Endocrine Abstracts

JOINT1957

Introduction: Adrenocortical carcinomas are epithelial malignant tumors arising in the cortical zone of the adrenal gland. They are extremely aggressive and very rare, with an incidence of 1 to 2 cases / year / million population and a prevalence of 4 to 12 cases per million population, in contrast to benign adrenal tumors, which account for 3% of the general population over the age of 50. These tumors have been divided into non-functional and functional tumors. We report a rare case of adrenocortical carcinoma with co-secretion of aldosterone and cortisol.

Case report: A 46-year-old patient referred to our department for etiological assessment of malignant hypertension for 8 years and severe hypokalemia. He presented with edema of the lower limbs and acanthosis nigricans. The aldosterone/renin ratio (ARR) was 381 pmol/mUI, indicating aldosterone excess. Dexamethasone minute braking was negative at 9.7mg/dl. Abdominal CT scan revealed a large, relatively well-limited, calcified left adrenal mass with heterogeneous enhancement, measuring approximately 63 x 86 x90 mm, with no other abdominal lesions. The patient underwent unilateral adrenalectomy, which resulted in a large, ovoid, firm, whitish-grey mass. Pathological examination with immunohistochemical complement was compatible with adrenocortical carcinoma, a Weiss score of 3. Postoperatively, the patient’s blood pressure returned to normal and hypokalemia did not recur.

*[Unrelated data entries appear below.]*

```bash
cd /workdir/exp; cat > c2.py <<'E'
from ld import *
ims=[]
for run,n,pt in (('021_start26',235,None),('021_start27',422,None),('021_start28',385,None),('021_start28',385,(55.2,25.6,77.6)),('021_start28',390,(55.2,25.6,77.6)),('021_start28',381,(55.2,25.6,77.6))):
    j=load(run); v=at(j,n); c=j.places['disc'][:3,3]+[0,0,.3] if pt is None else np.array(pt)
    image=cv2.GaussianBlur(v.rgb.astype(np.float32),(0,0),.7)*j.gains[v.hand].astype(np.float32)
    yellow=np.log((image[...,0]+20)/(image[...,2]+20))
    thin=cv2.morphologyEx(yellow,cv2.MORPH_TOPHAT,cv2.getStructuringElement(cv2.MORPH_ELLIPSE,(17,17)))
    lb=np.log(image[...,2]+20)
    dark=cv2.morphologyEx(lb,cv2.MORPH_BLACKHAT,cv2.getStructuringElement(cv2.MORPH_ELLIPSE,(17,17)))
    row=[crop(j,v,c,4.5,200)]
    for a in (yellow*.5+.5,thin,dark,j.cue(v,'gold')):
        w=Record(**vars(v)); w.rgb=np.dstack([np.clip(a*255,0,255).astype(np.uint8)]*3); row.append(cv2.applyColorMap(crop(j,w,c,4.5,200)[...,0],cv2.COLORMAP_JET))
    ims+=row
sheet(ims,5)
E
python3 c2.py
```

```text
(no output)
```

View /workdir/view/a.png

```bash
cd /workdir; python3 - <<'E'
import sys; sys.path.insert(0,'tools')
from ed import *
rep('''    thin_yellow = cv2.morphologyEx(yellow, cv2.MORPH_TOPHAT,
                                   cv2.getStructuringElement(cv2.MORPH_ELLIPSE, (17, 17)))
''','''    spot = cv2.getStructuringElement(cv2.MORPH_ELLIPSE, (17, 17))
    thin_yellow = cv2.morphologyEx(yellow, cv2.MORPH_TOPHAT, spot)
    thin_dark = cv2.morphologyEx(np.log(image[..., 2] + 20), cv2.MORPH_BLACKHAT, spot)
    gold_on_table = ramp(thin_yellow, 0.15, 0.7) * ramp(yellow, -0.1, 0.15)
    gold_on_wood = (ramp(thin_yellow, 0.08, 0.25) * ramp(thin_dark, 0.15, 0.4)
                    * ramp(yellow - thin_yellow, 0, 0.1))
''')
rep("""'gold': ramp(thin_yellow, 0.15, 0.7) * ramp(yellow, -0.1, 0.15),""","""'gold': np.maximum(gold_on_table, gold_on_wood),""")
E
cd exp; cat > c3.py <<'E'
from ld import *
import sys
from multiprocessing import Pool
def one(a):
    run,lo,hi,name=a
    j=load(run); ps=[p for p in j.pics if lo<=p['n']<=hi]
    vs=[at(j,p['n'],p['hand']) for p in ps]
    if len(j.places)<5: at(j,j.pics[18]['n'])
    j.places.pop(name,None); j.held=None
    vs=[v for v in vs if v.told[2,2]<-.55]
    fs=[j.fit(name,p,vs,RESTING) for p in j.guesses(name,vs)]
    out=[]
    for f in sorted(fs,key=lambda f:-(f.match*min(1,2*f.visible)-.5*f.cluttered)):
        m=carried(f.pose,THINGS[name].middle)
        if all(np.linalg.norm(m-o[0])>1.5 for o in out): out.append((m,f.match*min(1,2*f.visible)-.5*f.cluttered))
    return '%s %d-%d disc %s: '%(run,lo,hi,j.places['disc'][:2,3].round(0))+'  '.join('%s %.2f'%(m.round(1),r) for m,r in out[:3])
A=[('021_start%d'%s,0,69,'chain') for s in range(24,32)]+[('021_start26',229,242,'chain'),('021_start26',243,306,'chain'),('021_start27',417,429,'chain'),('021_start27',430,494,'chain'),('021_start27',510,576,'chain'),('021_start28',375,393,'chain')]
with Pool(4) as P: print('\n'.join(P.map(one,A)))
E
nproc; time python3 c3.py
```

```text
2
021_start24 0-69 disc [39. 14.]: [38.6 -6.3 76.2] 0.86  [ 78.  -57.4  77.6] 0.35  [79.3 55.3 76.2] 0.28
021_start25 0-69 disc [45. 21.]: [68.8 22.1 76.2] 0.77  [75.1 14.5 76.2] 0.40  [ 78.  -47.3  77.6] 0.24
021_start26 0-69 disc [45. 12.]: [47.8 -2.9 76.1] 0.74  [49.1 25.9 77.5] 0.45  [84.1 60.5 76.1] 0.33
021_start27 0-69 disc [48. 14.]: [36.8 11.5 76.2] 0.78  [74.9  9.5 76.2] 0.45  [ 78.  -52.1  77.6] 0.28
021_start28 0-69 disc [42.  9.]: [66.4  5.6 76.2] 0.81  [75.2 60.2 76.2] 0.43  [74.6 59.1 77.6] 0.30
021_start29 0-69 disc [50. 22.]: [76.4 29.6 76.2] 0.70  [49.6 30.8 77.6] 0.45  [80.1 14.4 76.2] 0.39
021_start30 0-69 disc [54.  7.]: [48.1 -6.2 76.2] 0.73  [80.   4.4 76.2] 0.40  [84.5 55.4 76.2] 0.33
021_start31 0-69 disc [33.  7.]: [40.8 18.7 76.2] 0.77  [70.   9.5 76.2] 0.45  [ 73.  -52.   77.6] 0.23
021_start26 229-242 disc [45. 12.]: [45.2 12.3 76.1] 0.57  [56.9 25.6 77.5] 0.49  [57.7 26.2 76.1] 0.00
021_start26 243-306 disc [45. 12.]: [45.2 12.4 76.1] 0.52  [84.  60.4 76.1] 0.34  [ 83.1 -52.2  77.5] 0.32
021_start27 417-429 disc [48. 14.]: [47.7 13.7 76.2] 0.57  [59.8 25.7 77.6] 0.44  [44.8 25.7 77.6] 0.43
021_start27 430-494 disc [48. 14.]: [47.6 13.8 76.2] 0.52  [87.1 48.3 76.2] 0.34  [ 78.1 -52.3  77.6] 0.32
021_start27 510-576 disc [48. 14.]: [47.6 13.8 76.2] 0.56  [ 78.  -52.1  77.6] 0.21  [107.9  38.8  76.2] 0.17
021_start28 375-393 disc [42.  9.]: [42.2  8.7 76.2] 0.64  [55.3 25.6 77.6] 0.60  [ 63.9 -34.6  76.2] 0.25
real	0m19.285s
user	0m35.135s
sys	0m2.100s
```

Discussion: Adrenocortical carcinoma is a rare malignancy. The clinical presentation is variable. Functional or secretory adrenocortical carcinomas cause an endocrine syndrome. In order of frequency, this may be isolated hypercorticism or hypercorticism associated with virilization or feminization, or primary hyperaldosteronism, as in the case of our patient. The literature confirms the rarity of exclusive aldosterone production by adrenocortical carcinoma. The diagnosis is made in the presence of signs of hormonal hypersecretion dependent on the hormone synthesis pathway developed by the tumoral endocrine tissue, or in the presence of a tumoral syndrome. Adrenal CT is the first-line examination for adrenal exploration in cases of hormonal hypersecretion syndrome. Surgery is the first-line treatment, whatever the type of secretion. In cases of recurrence where excision has been incomplete or rejected, the second-line treatment is mitotane alone or combined with chemotherapy. Adjuvant radiotherapy is not systematic, and is mainly used to treat secondary bone or brain damage.

Conclusion: This case illustrates the importance of a comprehensive hormonal evaluation of patients presenting with a picture of primary hyperaldosteronism with or without functional signs of hypercorticism, to diagnose these likely underestimated co-secretions.